First, in my situation …being a loner … I couldn’t define my 5 people, it’s not that I’m an hermit, I have people around me or course, but only 3 came to my mind, and the after thinking that maybe person number 3 was not very close to me anymore, I got it sized to 2 people finally (between family and friends)…. But the number of people is not the point of the blog, so let’s continue…

Before, let me tell you the story the prompt my analysis of this phrase, it’s a long story but I’ll summarize it as much as I can….

–          One day I got a visit from a high school friend who I haven’t seen for more than a decade (please try not to guess my age…but yes I’m not that young) . After some little talk we found that we had a friend in common, well it was a work colleague for her but actually a good friend for me … she was actually very perplexed that I was her friend, actually like she couldn’t believe it…it was absolutely strange …she kept asking questions like “do you see her often ? really? how long have you two met you? Really that much?”…

After the visit I told this story to person X and Y (the ones that I spend more time with). Person X said: “I think she was surprised that you had friends!” and person Y said “I think she doesn’t work with your friend and was just pretending” both opinions actually surprised me because Person X and Person Y perceive things very but VERY different from me.

Do you know what my theory was about that friend? Well I thought that “Maybe this friend from school had some sort of conflict with my old friend and was surprised that I was her friend…I don’t know if this theory was true…we’d never know…

Anyway, I realized that person X actually thinks so poor about my social skills and that person Y actually never understood the idea of the story. They perceive things SO different from me that I began to analyze how similar we were between the three, guess what? we were really different from each other and I may be actually the antagonist of person X and Y.

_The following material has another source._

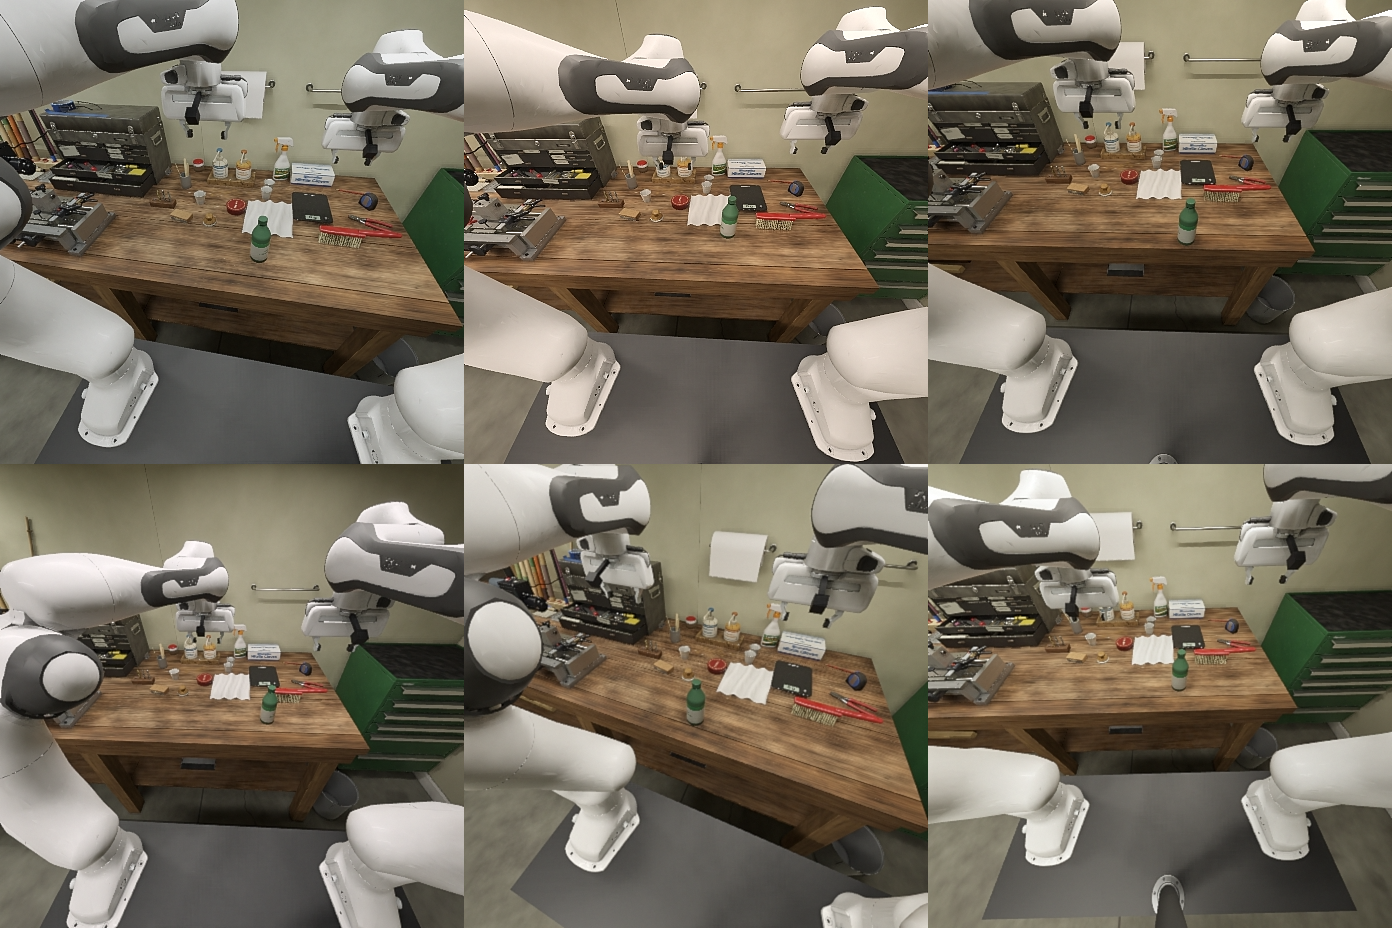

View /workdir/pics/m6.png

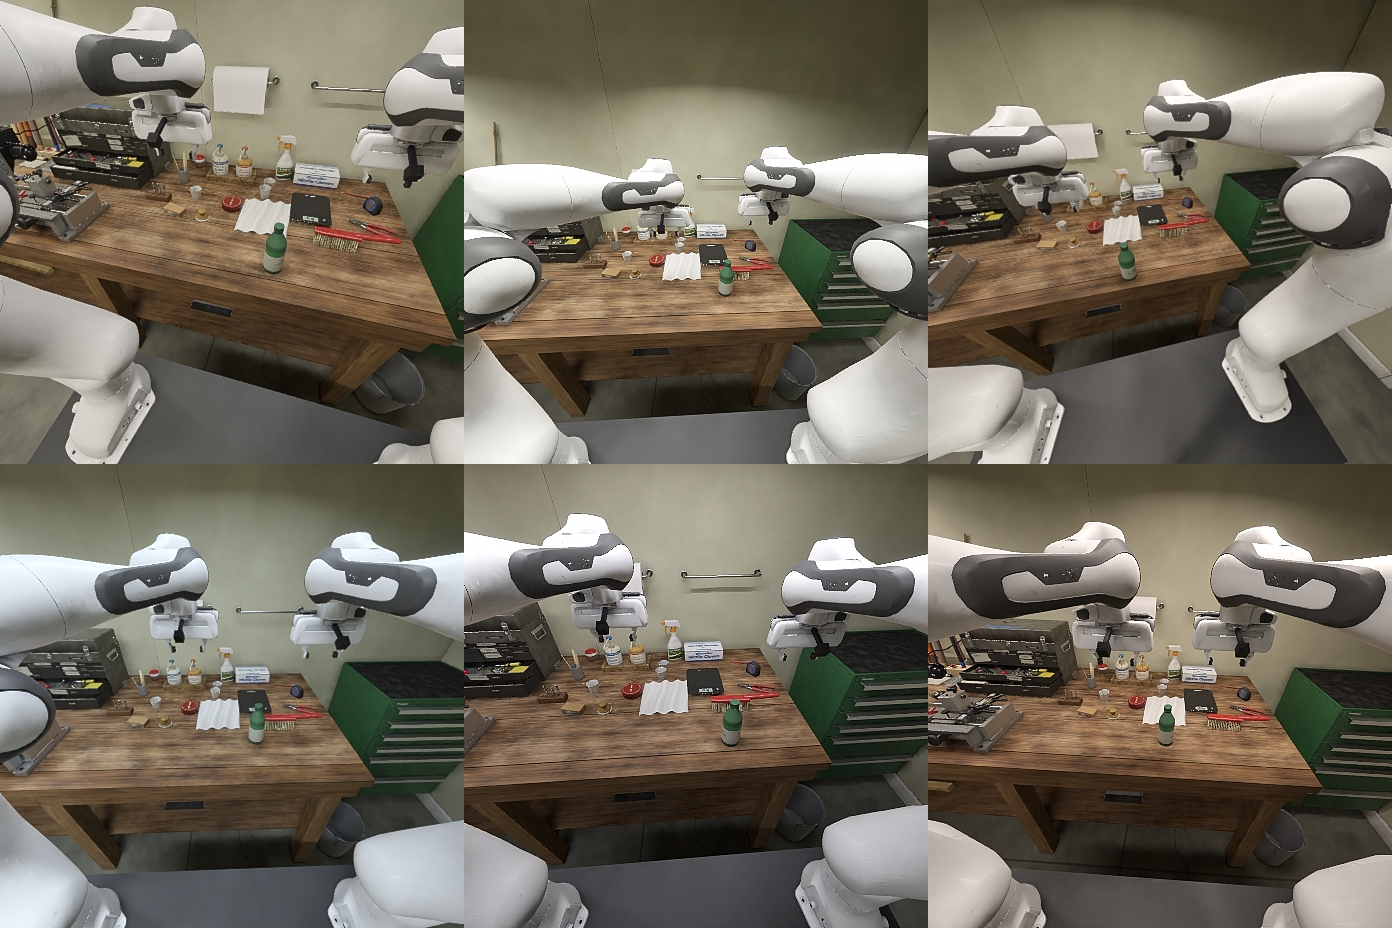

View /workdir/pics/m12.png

After analyzing them very well, I found that:

–          I love person X and Y but really don’t share the same values and beliefs. Every person must have its own values. You choose to believe and be honest to the values you’ve always had, just because your friends and family believe in other things, you are not going to change or to stop loving them right? You learn to accept them how they are, learn to live with them and YES! you remain faithful to yourself!

 

–          I hang out with person X and Y a lot of time but we don´t share the same passion for the same things. Each person is unique and therefore each of us will eventually find what we love to do and what we are passionate about, that´s intrinsic of ourselves. Other people will come and go in our lives but we always need to pursue our OWN goals and our OWN dreams, not the ones of the people around us.

 

–          It´s true that is better to be surrounded with people who are similar to you or like I read somewhere else…that have the same level of energy as you…but during our journey on this earth we´ve been given family and friends that are our beloved ones, but just because they don´t think like us, it doesn´t mean that we must let them go in search for others more alike, the true is that our personality and the way we forge it and the way we choose to direct our lives is JUST UP TO US and nobody else, so BE YOURSELF regardless of whom you are with! And cherish everybody around you because you can always learn things from everybody…

What do you think? Are you really the sum of the five people around you or are you just YOU?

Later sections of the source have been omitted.